For nearly 175 years, BWH has provided women with innovative health care, advancing medical technology and techniques such as robotic myomectomy procedures and in vitro fertilization treatment. Ranked consistently by U.S. News & World Report as one of the leading gynecology providers in the country, BWH is a world leader in robotic reproductive surgery. The Center for Infertility and Reproductive Surgery at BWH has pioneered state-of-the-art robotics to improve surgery outcomes and preserve fertility
Therefore, patients interested in robotic myomectomy will find one of the world's leading providers of robotic surgery at Brigham and Women's Hospital (BWH) in Boston. A myomectomy is a conservative gynecological surgery to remove one or more fibroid tumors from the uterus. Even though uterine fibroids are most often benign (non-cancerous) tumors, they can cause significant medical problems, such as abnormal uterine bleeding, abdominal pain and urinary incontinence as well as infertility, pregnancy loss and other reproductive complications.
The decision of whether uterine fibroids should be removed to improve a woman's ability to have a baby is always a very delicate one, which should involve high-specialty counseling by an infertility or a maternal-fetal medicine expert. In other cases (abnormal bleeding, pain and incontinence) the decision is more straightforward and myomectomy becomes an excellent alternative to more complex and involved surgical options such as a hysterectomy.
Traditionally, myomectomy has been performed through an abdominal incision similar to the one employed for cesarean births. This operation, known as open myomectomy, involves hospitalization, a lengthy and uncomfortable recovery and a significant risk of operative and long-term complications. In spite of overwhelming scientific evidence pointing to the inferior clinical results of open myomectomy compared to laparoscopic myomectomy, the majority of myomectomies in this country are still being performed through this traditional route. This is because laparoscopic myomectomy is one of the most technically challenging gynecologic operations and requires years of extensive sub-specialty surgical training to master.
Gynecologists at Brigham and Women's Hospital (BWH) have taken an early and definitive stand against the widespread use of open surgery, thanks to their pioneering adoption of laparoscopic and robotic technology. Surgeons at the Center for Infertility and Reproductive Surgery have routinely offered conventional laparoscopic myomectomy since 1996 and a robotic myomectomy since 2007. A Robotic myomectomy is performed an outpatient basis, by the Center for Infertility and Reproductive Surgery and by the Division for Minimally Invasive Gynecologic Surgery.

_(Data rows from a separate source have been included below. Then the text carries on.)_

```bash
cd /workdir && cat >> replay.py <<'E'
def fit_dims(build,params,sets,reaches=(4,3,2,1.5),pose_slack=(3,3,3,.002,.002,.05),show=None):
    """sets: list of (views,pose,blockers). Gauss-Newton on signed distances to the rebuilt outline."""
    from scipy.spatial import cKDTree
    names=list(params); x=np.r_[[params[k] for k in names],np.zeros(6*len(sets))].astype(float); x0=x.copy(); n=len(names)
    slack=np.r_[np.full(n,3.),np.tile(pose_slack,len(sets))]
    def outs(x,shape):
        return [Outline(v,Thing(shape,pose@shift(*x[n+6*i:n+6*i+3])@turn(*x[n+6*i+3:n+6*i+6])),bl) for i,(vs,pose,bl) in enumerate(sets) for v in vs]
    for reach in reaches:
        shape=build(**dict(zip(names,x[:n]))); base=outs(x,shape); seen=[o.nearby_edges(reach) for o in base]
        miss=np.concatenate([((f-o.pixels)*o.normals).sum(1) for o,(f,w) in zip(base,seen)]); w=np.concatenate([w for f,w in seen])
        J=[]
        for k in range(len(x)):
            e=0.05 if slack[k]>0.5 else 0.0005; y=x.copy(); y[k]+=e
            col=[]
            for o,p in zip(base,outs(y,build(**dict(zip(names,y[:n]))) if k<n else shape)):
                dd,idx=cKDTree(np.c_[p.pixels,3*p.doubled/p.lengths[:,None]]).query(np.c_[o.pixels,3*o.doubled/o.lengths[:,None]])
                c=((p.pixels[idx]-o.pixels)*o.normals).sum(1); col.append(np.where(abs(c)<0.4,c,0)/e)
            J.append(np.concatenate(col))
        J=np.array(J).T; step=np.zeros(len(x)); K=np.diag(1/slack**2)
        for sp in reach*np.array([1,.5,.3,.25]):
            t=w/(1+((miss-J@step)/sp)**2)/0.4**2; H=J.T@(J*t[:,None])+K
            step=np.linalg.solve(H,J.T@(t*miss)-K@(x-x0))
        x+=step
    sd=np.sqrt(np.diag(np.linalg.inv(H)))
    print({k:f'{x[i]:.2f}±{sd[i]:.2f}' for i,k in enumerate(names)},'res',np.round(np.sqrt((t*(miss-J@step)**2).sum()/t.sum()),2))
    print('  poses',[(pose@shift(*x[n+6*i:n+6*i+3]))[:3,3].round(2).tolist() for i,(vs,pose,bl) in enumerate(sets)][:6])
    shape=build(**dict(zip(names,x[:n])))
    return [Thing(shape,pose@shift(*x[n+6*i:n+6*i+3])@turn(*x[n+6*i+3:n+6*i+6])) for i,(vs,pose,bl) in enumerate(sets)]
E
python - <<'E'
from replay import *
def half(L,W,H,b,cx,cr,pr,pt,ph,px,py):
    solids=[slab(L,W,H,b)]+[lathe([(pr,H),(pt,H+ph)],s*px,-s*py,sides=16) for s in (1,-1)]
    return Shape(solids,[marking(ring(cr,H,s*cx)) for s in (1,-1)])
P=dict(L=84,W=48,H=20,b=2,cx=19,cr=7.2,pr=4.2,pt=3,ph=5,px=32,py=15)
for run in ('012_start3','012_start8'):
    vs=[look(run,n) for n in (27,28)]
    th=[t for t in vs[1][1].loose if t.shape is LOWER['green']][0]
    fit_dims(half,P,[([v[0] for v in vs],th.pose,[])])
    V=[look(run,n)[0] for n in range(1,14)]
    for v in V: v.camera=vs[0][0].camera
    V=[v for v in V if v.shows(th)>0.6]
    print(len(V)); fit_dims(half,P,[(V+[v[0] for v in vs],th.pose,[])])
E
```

BWH surgeons use the latest models of single and dual consoles da vinci® Si Surgical Systems to carry out complex robotic myomectomy procedures. Sitting at a console a short distance from the patient, the physician's controls up to four robotic arms with miniature tools that can execute a wide variety of surgical tasks. The surgeons observes the myomectomy surgical area through a fully immersive, panoramic, high-definition 3-D visor that offers magnification, depth of field and a sweeping view of the pelvic anatomy. As the surgeons guide the arms, the robotic technology provides for smooth and steady movements, allowing the best level of precision to perform this delicate reconstructive surgery. With enhanced visualization and greater range and fluidity of movement, the technology enables surgeons to safely perform minimally invasive myomectomy under the most challenging of circumstances (extreme obesity, pelvic adhesions, severe endometriosis, unusual fibroid locations). The procedure requires only tiny incisions that results in less blood loss and post-surgical pain, faster recovery, less scarring, and a decreased likelihood of complications compared to open myomectomy.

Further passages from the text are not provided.